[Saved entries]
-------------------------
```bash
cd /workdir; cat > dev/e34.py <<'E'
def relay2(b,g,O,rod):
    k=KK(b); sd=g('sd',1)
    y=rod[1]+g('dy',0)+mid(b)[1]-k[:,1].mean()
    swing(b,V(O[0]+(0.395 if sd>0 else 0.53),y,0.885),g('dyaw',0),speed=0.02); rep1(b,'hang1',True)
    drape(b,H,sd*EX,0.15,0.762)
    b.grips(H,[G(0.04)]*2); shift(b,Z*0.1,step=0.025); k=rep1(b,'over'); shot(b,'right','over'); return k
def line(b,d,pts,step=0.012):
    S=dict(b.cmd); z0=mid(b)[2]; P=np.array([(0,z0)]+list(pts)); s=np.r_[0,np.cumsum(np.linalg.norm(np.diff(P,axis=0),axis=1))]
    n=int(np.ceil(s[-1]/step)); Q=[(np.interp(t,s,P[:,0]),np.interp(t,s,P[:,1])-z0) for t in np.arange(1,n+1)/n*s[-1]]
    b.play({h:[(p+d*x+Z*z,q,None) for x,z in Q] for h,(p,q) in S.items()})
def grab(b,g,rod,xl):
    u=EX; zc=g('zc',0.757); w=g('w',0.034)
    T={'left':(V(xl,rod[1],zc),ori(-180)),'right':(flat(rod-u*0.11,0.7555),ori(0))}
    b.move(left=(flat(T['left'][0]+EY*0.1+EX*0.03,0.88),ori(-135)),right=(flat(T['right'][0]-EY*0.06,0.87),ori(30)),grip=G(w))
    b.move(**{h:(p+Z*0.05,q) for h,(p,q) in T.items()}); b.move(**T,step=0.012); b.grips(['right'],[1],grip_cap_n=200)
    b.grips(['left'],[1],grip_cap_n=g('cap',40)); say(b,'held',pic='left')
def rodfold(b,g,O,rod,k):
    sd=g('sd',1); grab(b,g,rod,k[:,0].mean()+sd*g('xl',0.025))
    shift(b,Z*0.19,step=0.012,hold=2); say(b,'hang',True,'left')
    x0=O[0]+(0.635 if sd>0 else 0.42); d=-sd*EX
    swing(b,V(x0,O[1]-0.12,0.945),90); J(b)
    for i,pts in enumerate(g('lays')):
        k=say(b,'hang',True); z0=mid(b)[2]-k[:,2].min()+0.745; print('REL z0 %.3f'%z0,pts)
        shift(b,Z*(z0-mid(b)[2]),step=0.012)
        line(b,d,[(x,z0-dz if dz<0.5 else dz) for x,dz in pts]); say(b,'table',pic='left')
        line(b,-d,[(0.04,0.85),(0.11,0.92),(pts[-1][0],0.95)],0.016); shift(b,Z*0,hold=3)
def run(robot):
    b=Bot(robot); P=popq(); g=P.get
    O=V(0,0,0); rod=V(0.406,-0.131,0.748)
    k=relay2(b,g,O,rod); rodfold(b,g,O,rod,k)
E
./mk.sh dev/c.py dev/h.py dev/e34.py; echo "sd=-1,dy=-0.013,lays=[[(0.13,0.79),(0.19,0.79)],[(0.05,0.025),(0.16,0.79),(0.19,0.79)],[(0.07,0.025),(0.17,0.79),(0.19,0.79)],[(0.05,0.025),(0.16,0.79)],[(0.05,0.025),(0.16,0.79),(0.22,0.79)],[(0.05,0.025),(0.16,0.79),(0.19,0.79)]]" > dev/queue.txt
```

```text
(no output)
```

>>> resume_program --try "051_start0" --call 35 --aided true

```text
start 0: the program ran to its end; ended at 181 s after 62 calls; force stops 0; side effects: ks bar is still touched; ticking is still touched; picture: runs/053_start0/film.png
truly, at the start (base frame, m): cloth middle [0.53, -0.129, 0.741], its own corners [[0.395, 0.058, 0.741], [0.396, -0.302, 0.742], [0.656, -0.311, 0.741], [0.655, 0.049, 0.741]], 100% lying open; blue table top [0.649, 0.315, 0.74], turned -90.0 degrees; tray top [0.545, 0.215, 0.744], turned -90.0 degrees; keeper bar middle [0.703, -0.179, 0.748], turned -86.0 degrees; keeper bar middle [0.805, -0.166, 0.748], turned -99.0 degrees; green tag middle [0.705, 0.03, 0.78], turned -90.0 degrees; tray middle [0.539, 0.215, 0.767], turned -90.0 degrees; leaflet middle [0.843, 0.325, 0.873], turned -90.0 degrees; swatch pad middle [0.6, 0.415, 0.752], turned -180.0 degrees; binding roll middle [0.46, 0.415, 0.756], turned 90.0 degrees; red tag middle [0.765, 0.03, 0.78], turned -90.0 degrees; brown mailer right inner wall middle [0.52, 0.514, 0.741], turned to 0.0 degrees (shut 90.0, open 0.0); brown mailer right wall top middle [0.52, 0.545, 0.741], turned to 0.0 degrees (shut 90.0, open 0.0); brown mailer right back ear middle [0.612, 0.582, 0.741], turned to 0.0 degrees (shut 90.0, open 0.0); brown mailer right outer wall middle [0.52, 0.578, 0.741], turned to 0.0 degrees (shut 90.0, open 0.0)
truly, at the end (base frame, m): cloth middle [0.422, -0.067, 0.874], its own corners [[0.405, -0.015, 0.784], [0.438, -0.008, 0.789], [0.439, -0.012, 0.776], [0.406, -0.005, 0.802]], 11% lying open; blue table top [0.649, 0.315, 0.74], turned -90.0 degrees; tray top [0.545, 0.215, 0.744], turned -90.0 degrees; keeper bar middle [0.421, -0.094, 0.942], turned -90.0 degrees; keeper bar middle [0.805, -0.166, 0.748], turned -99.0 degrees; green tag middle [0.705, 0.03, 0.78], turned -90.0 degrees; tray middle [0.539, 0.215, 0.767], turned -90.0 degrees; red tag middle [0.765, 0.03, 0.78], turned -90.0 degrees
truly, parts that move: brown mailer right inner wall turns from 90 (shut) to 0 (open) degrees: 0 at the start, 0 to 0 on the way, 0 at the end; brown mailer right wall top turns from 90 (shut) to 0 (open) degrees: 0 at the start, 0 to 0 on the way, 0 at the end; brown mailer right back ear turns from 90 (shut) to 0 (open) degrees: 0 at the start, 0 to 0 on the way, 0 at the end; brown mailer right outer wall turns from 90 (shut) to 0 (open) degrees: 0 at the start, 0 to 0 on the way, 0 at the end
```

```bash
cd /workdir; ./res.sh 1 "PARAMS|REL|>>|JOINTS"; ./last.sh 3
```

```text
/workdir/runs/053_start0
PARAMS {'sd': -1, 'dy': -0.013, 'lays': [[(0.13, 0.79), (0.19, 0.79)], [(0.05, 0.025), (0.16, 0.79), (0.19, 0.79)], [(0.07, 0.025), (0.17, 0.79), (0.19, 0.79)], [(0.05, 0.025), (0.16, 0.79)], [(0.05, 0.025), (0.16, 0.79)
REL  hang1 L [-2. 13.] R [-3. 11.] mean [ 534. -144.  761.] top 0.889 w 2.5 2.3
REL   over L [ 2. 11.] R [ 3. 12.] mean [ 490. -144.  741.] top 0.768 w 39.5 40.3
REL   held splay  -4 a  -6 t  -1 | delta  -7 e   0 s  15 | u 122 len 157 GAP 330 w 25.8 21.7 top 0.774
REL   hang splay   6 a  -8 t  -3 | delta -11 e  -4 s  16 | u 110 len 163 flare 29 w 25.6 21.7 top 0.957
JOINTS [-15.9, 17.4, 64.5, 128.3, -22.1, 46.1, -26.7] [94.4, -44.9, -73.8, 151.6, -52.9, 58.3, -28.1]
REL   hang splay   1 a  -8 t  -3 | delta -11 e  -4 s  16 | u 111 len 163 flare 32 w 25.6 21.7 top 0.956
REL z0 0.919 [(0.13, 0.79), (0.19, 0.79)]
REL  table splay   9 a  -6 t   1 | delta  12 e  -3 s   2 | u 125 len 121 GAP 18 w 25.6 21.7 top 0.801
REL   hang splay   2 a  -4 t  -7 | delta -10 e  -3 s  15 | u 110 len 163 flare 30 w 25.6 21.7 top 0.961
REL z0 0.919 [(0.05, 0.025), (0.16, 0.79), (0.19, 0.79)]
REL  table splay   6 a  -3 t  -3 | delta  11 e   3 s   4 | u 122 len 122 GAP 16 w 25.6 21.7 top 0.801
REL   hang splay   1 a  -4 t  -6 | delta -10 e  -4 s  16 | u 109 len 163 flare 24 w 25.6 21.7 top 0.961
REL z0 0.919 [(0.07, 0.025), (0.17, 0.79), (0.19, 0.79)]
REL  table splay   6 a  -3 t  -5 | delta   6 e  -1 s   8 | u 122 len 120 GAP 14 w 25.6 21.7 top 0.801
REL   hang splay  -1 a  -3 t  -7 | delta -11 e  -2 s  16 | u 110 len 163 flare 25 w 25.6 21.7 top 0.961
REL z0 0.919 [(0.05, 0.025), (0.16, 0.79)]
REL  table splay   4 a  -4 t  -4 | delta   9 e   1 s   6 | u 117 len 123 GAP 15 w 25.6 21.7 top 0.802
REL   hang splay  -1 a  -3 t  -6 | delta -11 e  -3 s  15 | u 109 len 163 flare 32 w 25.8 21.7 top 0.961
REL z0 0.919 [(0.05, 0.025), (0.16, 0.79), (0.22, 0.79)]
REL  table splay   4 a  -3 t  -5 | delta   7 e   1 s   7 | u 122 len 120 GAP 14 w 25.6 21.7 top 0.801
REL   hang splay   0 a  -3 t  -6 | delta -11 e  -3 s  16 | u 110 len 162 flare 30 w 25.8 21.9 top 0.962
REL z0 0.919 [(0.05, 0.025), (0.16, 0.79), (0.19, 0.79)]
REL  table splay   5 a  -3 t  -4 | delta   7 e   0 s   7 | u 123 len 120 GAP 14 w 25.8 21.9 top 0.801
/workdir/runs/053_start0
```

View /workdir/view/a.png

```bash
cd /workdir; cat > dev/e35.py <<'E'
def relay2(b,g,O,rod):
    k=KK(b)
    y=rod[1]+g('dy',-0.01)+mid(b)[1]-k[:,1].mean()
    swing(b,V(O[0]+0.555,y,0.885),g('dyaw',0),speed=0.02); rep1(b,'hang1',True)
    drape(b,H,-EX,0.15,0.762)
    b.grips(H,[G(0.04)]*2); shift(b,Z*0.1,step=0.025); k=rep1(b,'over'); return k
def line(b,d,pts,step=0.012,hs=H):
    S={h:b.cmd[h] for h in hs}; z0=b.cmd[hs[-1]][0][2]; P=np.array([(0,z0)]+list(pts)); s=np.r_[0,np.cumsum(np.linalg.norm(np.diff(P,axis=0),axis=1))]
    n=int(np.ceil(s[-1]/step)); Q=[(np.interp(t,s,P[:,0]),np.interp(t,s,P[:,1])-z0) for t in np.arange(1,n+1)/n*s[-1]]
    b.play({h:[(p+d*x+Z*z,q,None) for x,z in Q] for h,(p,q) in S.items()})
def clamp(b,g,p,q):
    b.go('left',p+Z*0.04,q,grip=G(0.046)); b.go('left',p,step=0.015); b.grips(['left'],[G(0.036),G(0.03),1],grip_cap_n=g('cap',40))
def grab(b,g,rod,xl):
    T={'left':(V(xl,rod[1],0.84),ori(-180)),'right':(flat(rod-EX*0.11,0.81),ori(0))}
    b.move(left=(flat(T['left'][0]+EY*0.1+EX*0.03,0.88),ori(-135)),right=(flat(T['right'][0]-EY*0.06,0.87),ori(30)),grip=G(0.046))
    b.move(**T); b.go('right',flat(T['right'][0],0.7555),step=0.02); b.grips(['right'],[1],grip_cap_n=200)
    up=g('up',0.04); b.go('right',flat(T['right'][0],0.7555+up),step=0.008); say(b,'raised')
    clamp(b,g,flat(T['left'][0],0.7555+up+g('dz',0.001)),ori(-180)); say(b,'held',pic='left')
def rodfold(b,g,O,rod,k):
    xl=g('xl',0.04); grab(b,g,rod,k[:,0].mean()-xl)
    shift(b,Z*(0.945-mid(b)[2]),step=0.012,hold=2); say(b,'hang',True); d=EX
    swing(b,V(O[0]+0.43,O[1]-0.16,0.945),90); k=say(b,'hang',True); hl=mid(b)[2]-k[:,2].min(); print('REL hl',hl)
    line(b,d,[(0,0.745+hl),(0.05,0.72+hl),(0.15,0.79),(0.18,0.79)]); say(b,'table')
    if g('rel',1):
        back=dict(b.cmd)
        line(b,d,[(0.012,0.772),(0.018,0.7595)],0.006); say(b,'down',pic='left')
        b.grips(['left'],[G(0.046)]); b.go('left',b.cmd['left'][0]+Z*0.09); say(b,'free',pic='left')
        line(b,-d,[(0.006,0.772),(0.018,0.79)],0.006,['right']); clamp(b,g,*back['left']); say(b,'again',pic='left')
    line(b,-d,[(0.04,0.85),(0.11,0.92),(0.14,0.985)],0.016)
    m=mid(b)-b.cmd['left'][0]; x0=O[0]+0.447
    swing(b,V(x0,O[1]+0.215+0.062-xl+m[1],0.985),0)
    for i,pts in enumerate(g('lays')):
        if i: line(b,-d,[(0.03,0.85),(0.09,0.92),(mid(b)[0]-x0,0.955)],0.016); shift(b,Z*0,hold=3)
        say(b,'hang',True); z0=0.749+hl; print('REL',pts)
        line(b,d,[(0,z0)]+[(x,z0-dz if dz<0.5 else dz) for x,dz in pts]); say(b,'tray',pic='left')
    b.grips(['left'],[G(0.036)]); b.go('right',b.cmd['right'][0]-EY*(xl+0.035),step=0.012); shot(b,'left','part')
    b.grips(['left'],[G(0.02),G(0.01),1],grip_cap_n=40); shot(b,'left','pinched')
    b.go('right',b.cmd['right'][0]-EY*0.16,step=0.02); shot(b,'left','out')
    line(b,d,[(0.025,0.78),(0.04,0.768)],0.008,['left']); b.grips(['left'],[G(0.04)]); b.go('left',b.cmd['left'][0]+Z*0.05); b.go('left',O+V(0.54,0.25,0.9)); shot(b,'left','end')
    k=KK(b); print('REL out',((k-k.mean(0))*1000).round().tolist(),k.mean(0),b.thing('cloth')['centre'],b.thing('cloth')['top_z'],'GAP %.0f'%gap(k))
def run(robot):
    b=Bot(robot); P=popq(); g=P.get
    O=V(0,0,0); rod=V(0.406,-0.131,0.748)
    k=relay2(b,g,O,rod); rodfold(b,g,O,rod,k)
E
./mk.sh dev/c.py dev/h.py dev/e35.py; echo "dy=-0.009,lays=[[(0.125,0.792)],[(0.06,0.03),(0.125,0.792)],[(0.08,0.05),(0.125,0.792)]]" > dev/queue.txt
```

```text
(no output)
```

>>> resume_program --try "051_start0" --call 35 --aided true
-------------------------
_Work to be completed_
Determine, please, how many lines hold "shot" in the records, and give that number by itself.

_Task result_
5